Herein lies my problem with Rome.  Rome is, at least to this outsider, not all that different from Protestantism after all.  Rome is not a homogeneous with one doctrine and one faith and one liturgy but an umbrella of two rites competing for the attention and loyalty of the faithful.  Rome is not some monolithic block of tradition but whatever its current pope says it is.  Rome is not a conciliar body that pays deference to Scripture and preserves its voice but a pontiff who can act on a whim and demand fealty to him that should be reserved for Scripture.  And now this Pope is saying that the Holy Spirit spoke through Vatican II and, it would seem, speaks through him to preserve the Spirit's voice and work.  In other words, Francis has placed himself over not only Scripture and tradition but over the Church as the only one who speaks for God -- even to undo what others before him might have said.

Francis decided that Jesus' words were wrong in the Our Father.  Francis opened the door to synodality and acts more like an autocrat than many of his predecessors.  Francis raised the possibility of women as deacons (and even priests) but refuses to say where he is going with this.  Francis promised financial transparency and accountability but refuses to hold his cronies accountable.  Francis complained about the rigidity of priests and then is absolutely rigid in the way he operates.  Francis talks to journalists and individuals while the whole of the Vatican waits to know what is on is mind.

Honestly, I have no real stake in the Latin Mass.  I have been to one or two in my entire life.  The Latin Mass is not something that would attract me to Rome.  But what troubles me most about Rome is that the disconnect between the Rome prior to Vatican II and the Rome after it.  I complain about this in my own tradition and the complaint is magnified as I look at Rome.  Its doctrine develops, Scripture is not its final word, its theologians routinely regard the Scriptures as mythology or symbol instead of fact or history, its popes contradict each other (not simply over centuries but in less than a decade and while both live), and its liturgy is routinely offended by progressives with impunity while conservatives are castigated.  What is anyone on the outside supposed to think?

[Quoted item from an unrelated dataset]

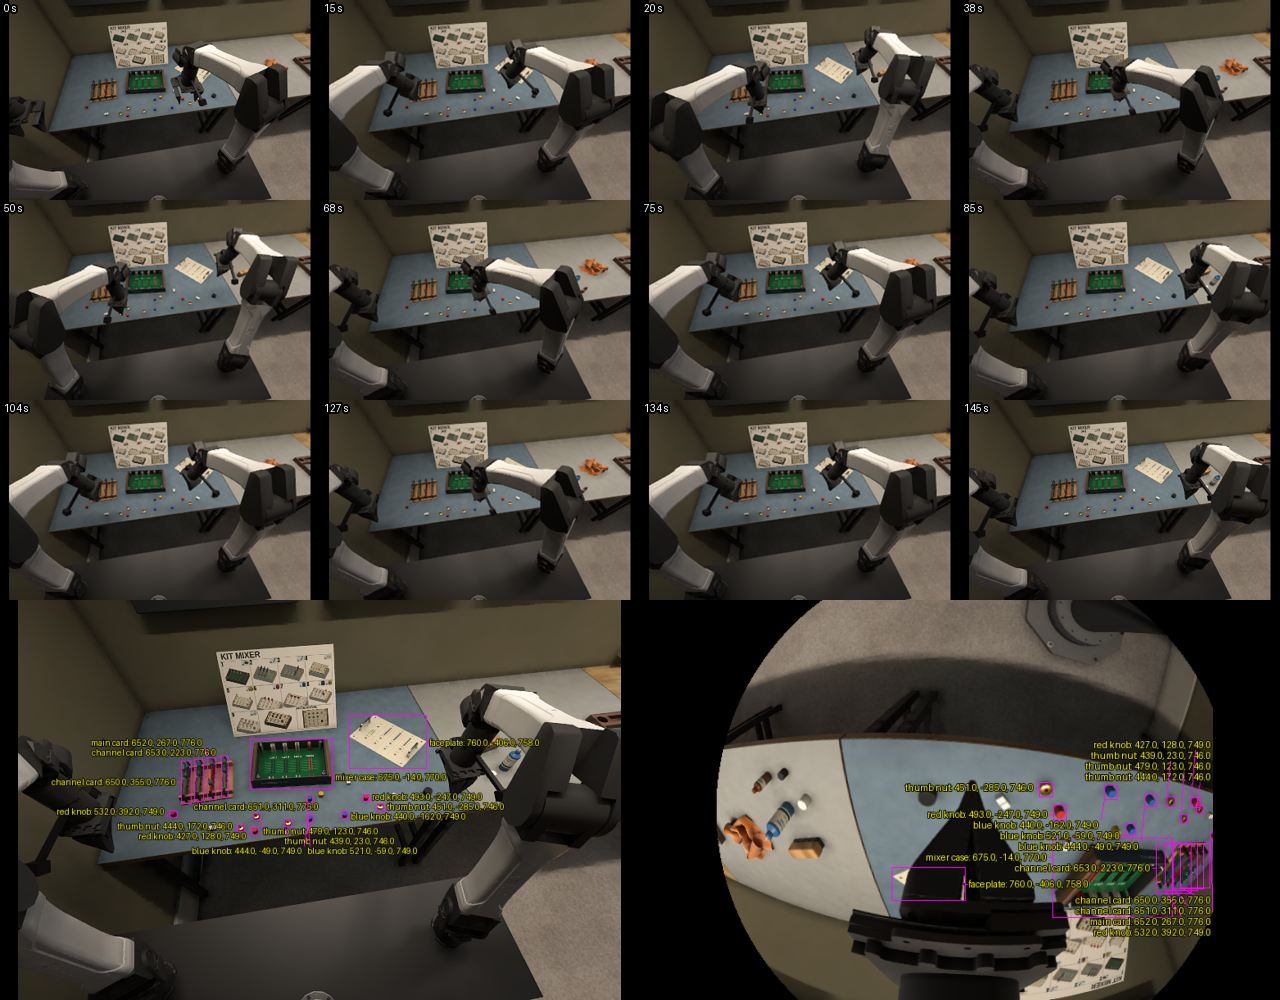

After two popes who were serious about theology and seemed to take Scripture more seriously than Rome has seen for a while, Francis was chosen by his peers in a vote that is supposed to have been the work of the Spirit.  If that is the work of the Spirit, no Protestant has to run to Rome to find the same foolishness.  And it is precisely this kind of thing that any Protestant who might be looking to Rome is going to find there in spades.  The cowardice of bishops in the wake of pandemic closures and sexual abuse cover ups does little to encourage anyone inside Rome or on the outside to believe that there are men waiting in the wings to repair the leaks Francis has caused in the so-called bark of St. Peter.

3 comments:

Janis Williams said...

I have no stake in a Latin Mass; I don’t know enough Latin to fill a thimble. I do, however, know that the Mass is something that should not be ‘messed with’ by fiat. Liturgy should only change very slowly, and with much prayer and thought. The heart of the liturgy, the Eucharist must remain for the Mass to be a Mass, but who knows what will come in the future with this form of abrogation?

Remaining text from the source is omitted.